Tyler: Maybe we should reserve space for "you can't write code that does this" but also "you can't assume that this will never happen". I think this is an interesting and important usecase to surface.
Josh: I think we *should* have a mechanism for declaring an intentionally racing read. That's going to take some long conversations with the memory model semantics folks, but I don't think "no, you can't have that" (or "you have to write assembly") is an answer we should settle for there. Being able to do a racing read (with some limitations) is important for various other kinds of non-blocking synchronization, such as RCU.
Josh: :+1: for separating apart the two issues of tearing/byte-by-byte races versus handling racing reads/writes on aligned values. The latter seems most important, the former seems like it'd be okay if it's more of a pain as long as it's *possible*.

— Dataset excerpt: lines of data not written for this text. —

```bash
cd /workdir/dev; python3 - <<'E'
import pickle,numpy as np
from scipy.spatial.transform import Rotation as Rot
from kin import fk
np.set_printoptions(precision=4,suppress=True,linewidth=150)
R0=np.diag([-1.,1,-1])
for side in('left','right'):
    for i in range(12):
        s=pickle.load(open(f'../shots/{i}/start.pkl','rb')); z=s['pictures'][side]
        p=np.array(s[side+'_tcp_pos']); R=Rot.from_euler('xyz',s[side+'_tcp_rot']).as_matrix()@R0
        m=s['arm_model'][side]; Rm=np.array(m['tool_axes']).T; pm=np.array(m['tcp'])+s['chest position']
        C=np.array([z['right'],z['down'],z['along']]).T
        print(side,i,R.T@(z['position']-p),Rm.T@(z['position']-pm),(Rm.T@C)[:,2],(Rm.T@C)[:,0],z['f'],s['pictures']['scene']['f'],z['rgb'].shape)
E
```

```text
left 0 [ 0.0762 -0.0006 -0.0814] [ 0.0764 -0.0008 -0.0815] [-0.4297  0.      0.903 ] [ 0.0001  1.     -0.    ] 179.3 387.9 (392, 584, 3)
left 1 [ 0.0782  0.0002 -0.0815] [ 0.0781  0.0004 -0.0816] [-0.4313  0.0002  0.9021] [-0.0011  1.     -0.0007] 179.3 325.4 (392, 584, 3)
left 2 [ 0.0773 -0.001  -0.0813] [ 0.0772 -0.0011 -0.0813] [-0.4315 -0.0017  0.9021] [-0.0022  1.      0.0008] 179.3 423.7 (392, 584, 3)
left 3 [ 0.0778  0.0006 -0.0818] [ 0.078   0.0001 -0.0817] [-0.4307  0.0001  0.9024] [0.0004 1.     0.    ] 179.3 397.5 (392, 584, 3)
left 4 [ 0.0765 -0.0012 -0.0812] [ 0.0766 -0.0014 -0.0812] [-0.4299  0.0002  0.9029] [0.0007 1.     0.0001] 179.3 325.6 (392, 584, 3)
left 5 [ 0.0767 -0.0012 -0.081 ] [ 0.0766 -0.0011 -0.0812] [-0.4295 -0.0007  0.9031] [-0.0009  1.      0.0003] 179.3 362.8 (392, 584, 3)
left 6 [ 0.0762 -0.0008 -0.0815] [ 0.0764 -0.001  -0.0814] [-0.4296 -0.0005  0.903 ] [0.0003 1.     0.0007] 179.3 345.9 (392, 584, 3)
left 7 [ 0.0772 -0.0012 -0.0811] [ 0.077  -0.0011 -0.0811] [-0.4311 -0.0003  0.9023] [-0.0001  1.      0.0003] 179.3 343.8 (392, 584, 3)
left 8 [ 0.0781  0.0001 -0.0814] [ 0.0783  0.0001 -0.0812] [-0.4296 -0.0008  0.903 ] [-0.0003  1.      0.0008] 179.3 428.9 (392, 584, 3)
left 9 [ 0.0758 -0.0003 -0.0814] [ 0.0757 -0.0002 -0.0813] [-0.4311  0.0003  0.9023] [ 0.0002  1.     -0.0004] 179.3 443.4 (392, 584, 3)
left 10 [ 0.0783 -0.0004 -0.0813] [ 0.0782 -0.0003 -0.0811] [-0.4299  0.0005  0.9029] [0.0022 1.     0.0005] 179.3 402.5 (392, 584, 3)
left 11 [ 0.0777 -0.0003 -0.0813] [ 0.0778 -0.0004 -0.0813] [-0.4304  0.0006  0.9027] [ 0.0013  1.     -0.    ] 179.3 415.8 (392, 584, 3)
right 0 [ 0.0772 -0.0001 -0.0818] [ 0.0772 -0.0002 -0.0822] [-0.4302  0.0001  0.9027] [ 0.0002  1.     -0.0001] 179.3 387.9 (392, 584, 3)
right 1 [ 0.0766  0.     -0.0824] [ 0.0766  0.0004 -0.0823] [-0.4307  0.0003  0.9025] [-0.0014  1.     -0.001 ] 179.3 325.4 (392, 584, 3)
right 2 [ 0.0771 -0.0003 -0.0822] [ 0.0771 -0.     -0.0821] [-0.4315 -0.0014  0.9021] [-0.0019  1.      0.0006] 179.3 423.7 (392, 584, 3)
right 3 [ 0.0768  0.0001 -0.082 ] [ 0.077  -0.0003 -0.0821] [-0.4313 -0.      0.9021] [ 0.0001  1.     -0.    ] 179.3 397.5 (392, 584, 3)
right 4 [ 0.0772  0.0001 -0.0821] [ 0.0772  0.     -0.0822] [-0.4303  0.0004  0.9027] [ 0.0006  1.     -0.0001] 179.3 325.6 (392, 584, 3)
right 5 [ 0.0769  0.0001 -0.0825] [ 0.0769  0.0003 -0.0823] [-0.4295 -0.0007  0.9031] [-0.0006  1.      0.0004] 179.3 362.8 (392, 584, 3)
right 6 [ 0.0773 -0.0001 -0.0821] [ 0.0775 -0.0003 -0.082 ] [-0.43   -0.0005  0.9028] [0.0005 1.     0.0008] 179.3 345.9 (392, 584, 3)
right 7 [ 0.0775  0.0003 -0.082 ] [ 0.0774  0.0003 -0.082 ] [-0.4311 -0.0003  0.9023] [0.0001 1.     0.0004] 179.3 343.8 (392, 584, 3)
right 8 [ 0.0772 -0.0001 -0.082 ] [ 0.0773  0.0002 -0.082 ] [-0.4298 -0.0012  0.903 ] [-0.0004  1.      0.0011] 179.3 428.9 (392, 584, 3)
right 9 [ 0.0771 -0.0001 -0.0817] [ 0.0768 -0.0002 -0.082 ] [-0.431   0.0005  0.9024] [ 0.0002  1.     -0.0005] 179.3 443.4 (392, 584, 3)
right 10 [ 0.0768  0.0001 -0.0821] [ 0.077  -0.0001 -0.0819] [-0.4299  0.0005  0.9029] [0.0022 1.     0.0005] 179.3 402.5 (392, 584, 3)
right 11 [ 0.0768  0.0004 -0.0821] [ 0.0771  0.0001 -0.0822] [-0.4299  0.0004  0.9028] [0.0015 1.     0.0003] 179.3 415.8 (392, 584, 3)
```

TC: Seconding what's been said here. What makes me think about this in the specification work and writing down the memory model makes it clear to the security people.
Niko: We have some minor precedent on this point.
### Bitpacking
Niko: I'm so mad Erlang has cool bitpacking stuff and we don't. Erlang is a high-level VM language and they have this. What gives. We should fix this.
Tyler: We should support this. We have unaligned fields, doesn't seem like a far cry from this.
Josh:
- pattern types (which *should* also solve variable-width integers but we might want some dedicated support for those)
- Stronger ways of doing structure packing and providing niches
- Would move-only types ("the structure has one of these but can't give you a normal reference to it because it isn't materialized in memory") help here?
Josh: if we had that, we could let the compiler use to optimize. And we could let people write this.
TC: Let's do it. Leave nothing on the table.
Tyler: Also I want more tools for customizing layout of a type, even without bitpacking.
### Representing ownership to avoid dynamic checks
Josh: would like to dig into this one in more detail, here or later.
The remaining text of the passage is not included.